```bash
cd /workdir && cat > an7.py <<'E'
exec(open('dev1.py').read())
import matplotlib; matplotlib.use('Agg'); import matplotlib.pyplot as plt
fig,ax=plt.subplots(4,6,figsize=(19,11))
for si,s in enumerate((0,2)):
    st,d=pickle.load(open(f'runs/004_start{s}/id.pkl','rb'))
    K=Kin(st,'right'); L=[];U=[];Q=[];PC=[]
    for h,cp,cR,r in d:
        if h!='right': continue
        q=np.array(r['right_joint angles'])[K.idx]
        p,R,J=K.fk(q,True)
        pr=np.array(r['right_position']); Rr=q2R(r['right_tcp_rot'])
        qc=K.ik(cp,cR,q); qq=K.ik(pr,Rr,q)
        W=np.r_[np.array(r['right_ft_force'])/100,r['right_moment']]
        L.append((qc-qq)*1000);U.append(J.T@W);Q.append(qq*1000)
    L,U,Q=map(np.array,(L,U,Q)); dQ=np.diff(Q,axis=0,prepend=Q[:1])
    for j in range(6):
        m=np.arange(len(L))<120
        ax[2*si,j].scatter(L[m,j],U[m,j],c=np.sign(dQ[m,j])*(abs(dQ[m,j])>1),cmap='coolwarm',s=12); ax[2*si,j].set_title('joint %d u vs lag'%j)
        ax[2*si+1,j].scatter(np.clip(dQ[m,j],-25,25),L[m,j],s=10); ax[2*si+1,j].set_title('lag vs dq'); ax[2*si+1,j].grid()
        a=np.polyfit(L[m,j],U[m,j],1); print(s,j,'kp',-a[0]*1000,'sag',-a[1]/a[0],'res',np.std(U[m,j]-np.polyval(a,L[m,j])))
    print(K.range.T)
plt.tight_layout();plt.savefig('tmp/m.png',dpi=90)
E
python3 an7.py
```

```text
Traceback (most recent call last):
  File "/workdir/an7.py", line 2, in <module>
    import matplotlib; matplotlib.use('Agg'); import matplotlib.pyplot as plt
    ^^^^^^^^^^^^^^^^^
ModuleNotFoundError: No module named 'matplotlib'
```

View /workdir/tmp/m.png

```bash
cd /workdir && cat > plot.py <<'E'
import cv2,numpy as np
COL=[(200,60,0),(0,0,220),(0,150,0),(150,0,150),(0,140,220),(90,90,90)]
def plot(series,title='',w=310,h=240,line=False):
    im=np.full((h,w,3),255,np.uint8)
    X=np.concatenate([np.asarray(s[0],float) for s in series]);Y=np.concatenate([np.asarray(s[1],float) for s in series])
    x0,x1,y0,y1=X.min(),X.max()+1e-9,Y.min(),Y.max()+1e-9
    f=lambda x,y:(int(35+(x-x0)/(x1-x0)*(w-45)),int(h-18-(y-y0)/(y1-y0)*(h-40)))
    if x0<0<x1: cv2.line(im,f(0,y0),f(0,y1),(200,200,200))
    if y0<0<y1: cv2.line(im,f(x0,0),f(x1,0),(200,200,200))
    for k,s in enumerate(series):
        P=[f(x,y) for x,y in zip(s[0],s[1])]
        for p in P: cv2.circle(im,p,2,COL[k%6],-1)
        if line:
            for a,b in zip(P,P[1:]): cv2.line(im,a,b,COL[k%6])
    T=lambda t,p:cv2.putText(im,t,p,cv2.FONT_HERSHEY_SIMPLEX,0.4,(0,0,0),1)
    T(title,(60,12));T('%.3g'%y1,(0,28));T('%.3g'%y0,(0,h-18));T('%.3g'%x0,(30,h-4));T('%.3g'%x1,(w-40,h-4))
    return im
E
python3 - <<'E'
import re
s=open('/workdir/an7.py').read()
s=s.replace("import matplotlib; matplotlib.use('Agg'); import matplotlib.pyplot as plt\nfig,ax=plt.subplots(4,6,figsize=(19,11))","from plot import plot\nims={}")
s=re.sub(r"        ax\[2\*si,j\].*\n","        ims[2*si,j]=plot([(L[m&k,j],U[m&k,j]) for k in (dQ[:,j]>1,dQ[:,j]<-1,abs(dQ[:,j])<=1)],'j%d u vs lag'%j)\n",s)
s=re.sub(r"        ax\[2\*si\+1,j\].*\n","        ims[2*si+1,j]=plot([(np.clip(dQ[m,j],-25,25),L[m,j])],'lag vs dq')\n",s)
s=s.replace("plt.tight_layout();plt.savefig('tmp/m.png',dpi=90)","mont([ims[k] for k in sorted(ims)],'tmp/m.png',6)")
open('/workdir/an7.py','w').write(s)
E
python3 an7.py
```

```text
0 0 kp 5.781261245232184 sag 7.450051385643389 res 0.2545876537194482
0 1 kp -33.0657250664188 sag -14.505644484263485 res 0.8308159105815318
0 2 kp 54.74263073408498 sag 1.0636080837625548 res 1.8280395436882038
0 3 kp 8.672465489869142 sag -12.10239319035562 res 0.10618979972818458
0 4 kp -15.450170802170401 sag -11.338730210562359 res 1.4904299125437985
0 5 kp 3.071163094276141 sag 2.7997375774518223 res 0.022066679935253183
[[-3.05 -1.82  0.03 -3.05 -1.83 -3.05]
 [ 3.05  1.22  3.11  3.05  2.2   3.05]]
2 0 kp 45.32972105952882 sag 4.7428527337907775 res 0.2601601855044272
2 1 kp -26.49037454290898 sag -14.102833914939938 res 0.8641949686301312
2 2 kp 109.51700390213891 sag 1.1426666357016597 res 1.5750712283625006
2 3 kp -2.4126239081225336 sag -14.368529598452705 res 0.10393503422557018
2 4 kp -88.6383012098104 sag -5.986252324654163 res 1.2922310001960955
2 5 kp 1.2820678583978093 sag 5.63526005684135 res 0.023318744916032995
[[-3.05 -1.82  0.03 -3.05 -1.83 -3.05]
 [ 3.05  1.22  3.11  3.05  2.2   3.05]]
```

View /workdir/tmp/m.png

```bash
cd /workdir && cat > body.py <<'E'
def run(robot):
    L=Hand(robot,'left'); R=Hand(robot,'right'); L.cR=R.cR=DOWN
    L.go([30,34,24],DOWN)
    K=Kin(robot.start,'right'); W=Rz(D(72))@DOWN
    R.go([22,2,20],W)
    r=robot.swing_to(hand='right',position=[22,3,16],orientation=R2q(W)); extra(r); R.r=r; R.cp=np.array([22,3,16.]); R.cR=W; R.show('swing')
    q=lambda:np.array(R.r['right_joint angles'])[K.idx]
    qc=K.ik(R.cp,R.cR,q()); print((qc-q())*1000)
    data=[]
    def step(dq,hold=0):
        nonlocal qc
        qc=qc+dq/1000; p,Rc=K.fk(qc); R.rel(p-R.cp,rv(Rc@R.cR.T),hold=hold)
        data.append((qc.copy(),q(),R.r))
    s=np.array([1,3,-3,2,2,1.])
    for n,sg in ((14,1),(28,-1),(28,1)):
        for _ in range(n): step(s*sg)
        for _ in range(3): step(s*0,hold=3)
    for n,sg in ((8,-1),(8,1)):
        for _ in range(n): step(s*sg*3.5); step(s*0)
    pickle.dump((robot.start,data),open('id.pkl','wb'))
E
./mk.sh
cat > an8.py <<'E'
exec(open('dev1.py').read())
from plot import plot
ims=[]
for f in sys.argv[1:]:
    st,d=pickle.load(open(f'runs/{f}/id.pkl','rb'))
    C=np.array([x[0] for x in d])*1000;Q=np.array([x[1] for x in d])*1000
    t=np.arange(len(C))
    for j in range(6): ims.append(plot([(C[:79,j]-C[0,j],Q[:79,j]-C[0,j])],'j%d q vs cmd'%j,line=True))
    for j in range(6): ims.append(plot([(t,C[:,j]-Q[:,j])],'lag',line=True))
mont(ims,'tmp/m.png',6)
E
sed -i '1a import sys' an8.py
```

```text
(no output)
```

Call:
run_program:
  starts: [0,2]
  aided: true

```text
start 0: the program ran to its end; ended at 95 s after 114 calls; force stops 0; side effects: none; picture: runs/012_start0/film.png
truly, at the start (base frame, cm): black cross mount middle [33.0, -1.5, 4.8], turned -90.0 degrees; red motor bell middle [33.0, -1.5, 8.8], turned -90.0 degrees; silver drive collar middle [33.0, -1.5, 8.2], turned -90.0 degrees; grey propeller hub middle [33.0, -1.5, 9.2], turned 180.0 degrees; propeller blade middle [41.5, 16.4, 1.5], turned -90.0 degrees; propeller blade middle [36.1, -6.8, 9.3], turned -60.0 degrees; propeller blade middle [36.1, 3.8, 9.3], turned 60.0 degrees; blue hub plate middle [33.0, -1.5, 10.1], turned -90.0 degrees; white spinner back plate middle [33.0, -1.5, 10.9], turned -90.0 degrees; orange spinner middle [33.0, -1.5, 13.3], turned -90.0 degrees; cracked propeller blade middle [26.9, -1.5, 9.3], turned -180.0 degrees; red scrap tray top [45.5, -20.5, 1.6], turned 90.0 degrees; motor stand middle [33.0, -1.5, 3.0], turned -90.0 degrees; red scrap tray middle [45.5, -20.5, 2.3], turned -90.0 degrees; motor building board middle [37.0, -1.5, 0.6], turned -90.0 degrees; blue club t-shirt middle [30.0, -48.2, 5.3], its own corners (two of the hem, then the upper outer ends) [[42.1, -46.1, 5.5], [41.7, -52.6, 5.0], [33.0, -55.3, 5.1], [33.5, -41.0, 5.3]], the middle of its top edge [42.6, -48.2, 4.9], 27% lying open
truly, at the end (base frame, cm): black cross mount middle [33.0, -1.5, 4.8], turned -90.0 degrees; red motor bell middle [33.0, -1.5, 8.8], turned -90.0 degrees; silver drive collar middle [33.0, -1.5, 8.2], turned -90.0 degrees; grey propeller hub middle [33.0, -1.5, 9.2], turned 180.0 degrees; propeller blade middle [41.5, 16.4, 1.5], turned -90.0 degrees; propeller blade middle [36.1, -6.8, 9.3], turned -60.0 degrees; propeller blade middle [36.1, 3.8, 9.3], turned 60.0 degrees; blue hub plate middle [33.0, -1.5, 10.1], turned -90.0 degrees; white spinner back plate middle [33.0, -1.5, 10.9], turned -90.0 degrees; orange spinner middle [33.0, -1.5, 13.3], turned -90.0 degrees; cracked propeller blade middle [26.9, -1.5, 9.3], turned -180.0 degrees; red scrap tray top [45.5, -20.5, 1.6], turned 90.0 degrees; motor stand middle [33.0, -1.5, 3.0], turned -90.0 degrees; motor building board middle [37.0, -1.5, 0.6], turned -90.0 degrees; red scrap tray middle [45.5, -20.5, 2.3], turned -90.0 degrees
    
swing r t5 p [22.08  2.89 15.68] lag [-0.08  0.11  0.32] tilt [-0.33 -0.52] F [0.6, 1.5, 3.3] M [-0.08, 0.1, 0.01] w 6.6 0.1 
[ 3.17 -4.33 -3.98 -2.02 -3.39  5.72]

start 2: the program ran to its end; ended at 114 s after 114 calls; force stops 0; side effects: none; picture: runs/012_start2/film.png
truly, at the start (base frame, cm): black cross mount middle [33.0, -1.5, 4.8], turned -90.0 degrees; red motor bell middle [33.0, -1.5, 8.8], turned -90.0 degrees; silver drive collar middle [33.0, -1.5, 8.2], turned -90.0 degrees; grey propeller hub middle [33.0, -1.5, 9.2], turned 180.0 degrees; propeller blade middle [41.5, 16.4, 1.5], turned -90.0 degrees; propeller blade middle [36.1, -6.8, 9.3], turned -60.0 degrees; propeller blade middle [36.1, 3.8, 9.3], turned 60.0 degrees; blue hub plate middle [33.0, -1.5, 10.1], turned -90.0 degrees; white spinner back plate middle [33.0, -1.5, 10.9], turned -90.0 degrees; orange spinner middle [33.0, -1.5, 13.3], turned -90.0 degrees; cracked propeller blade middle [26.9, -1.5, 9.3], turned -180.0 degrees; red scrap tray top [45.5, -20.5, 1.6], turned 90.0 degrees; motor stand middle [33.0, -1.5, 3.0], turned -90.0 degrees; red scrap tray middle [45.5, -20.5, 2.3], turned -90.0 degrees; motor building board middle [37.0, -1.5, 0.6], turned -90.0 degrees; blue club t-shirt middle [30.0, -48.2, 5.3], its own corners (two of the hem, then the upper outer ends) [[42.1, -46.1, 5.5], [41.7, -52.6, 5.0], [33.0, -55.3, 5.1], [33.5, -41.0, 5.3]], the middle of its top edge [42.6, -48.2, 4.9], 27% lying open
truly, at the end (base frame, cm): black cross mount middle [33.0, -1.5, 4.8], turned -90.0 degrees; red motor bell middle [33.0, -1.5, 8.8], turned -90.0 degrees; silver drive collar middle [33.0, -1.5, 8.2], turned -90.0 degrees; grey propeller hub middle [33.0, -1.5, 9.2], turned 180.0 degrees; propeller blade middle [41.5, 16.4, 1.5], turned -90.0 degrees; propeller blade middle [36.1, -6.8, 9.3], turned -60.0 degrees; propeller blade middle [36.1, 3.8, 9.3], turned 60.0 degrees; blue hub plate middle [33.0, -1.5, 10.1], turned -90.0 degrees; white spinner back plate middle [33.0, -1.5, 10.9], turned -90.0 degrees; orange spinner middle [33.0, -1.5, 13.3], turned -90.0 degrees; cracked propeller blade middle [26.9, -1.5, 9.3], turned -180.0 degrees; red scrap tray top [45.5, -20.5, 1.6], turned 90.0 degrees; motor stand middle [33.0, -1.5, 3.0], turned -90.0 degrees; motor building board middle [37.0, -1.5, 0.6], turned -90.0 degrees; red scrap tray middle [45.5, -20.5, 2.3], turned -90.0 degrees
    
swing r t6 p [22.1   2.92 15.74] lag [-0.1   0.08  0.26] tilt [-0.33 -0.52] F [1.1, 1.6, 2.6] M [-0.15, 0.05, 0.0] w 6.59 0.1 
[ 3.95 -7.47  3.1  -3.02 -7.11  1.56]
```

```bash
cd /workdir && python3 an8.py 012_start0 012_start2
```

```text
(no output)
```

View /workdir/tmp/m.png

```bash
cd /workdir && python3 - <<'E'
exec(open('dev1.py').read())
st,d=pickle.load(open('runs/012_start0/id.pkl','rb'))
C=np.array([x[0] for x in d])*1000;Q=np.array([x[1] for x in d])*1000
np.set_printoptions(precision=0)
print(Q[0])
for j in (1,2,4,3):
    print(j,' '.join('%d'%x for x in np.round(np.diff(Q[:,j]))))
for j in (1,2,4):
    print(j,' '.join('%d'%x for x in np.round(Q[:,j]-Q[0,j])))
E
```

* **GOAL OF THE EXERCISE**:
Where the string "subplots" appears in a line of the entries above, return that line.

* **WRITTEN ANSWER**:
fig,ax=plt.subplots(4,6,figsize=(19,11))
s=s.replace("import matplotlib; matplotlib.use('Agg'); import matplotlib.pyplot as plt\nfig,ax=plt.subplots(4,6,figsize=(19,11))","from plot import plot\nims={}")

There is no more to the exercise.